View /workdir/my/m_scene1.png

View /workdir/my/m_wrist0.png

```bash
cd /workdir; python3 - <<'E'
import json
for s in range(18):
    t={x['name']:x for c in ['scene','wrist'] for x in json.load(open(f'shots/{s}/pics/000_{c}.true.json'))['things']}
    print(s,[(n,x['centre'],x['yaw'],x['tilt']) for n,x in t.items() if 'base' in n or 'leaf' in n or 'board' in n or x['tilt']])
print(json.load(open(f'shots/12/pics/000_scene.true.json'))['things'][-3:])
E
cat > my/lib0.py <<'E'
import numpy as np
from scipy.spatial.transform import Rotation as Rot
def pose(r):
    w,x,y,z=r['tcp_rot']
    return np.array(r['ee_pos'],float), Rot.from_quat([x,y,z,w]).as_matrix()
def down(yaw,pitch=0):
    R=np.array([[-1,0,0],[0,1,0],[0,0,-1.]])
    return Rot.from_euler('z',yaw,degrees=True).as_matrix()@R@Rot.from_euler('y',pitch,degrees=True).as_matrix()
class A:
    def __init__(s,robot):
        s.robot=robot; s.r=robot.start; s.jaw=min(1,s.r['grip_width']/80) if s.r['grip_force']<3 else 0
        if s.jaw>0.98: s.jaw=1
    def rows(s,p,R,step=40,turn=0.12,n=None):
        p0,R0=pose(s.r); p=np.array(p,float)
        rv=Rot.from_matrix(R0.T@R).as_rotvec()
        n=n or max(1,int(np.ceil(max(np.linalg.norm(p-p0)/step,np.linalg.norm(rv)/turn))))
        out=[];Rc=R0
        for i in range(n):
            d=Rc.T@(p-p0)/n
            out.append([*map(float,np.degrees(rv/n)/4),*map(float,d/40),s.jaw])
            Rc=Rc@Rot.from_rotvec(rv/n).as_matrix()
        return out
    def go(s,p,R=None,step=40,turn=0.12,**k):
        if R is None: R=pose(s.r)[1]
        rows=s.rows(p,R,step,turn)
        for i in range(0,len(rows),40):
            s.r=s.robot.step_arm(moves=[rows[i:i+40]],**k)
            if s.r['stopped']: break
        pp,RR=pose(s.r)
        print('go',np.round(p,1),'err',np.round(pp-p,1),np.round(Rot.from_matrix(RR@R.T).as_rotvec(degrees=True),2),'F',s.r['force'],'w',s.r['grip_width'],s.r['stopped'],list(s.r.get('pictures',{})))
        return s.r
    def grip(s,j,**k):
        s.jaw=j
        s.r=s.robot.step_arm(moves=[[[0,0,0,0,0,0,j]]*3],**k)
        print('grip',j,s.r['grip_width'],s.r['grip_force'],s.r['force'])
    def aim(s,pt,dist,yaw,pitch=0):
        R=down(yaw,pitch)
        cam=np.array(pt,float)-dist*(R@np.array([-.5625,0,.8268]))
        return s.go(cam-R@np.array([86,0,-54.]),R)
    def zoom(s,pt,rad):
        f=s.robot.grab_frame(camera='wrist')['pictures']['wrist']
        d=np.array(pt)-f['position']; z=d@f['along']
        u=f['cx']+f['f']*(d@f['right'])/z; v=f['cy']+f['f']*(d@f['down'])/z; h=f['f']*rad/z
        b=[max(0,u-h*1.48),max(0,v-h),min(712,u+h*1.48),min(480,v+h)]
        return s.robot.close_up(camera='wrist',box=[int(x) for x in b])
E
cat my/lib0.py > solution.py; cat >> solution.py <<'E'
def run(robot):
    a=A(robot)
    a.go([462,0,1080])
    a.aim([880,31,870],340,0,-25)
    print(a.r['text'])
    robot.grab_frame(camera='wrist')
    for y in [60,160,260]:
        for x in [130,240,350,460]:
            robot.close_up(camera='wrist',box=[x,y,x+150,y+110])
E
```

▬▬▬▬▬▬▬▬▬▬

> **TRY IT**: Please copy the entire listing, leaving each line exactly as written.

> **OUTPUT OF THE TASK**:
View /workdir/my/m_scene1.png

View /workdir/my/m_wrist0.png

```bash
cd /workdir; python3 - <<'E'
import json
for s in range(18):
    t={x['name']:x for c in ['scene','wrist'] for x in json.load(open(f'shots/{s}/pics/000_{c}.true.json'))['things']}
    print(s,[(n,x['centre'],x['yaw'],x['tilt']) for n,x in t.items() if 'base' in n or 'leaf' in n or 'board' in n or x['tilt']])
print(json.load(open(f'shots/12/pics/000_scene.true.json'))['things'][-3:])
E
cat > my/lib0.py <<'E'
import numpy as np
from scipy.spatial.transform import Rotation as Rot
def pose(r):
    w,x,y,z=r['tcp_rot']
    return np.array(r['ee_pos'],float), Rot.from_quat([x,y,z,w]).as_matrix()
def down(yaw,pitch=0):
    R=np.array([[-1,0,0],[0,1,0],[0,0,-1.]])
    return Rot.from_euler('z',yaw,degrees=True).as_matrix()@R@Rot.from_euler('y',pitch,degrees=True).as_matrix()
class A:
    def __init__(s,robot):
        s.robot=robot; s.r=robot.start; s.jaw=min(1,s.r['grip_width']/80) if s.r['grip_force']<3 else 0
        if s.jaw>0.98: s.jaw=1
    def rows(s,p,R,step=40,turn=0.12,n=None):
        p0,R0=pose(s.r); p=np.array(p,float)
        rv=Rot.from_matrix(R0.T@R).as_rotvec()
        n=n or max(1,int(np.ceil(max(np.linalg.norm(p-p0)/step,np.linalg.norm(rv)/turn))))
        out=[];Rc=R0
        for i in range(n):
            d=Rc.T@(p-p0)/n
            out.append([*map(float,np.degrees(rv/n)/4),*map(float,d/40),s.jaw])
            Rc=Rc@Rot.from_rotvec(rv/n).as_matrix()
        return out
    def go(s,p,R=None,step=40,turn=0.12,**k):
        if R is None: R=pose(s.r)[1]
        rows=s.rows(p,R,step,turn)
        for i in range(0,len(rows),40):
            s.r=s.robot.step_arm(moves=[rows[i:i+40]],**k)
            if s.r['stopped']: break
        pp,RR=pose(s.r)
        print('go',np.round(p,1),'err',np.round(pp-p,1),np.round(Rot.from_matrix(RR@R.T).as_rotvec(degrees=True),2),'F',s.r['force'],'w',s.r['grip_width'],s.r['stopped'],list(s.r.get('pictures',{})))
        return s.r
    def grip(s,j,**k):
        s.jaw=j
        s.r=s.robot.step_arm(moves=[[[0,0,0,0,0,0,j]]*3],**k)
        print('grip',j,s.r['grip_width'],s.r['grip_force'],s.r['force'])
    def aim(s,pt,dist,yaw,pitch=0):
        R=down(yaw,pitch)
        cam=np.array(pt,float)-dist*(R@np.array([-.5625,0,.8268]))
        return s.go(cam-R@np.array([86,0,-54.]),R)
    def zoom(s,pt,rad):
        f=s.robot.grab_frame(camera='wrist')['pictures']['wrist']
        d=np.array(pt)-f['position']; z=d@f['along']
        u=f['cx']+f['f']*(d@f['right'])/z; v=f['cy']+f['f']*(d@f['down'])/z; h=f['f']*rad/z
        b=[max(0,u-h*1.48),max(0,v-h),min(712,u+h*1.48),min(480,v+h)]
        return s.robot.close_up(camera='wrist',box=[int(x) for x in b])
E
cat my/lib0.py > solution.py; cat >> solution.py <<'E'
def run(robot):
    a=A(robot)
    a.go([462,0,1080])
    a.aim([880,31,870],340,0,-25)
    print(a.r['text'])
    robot.grab_frame(camera='wrist')
    for y in [60,160,260]:
        for x in [130,240,350,460]:
            robot.close_up(camera='wrist',box=[x,y,x+150,y+110])
E
```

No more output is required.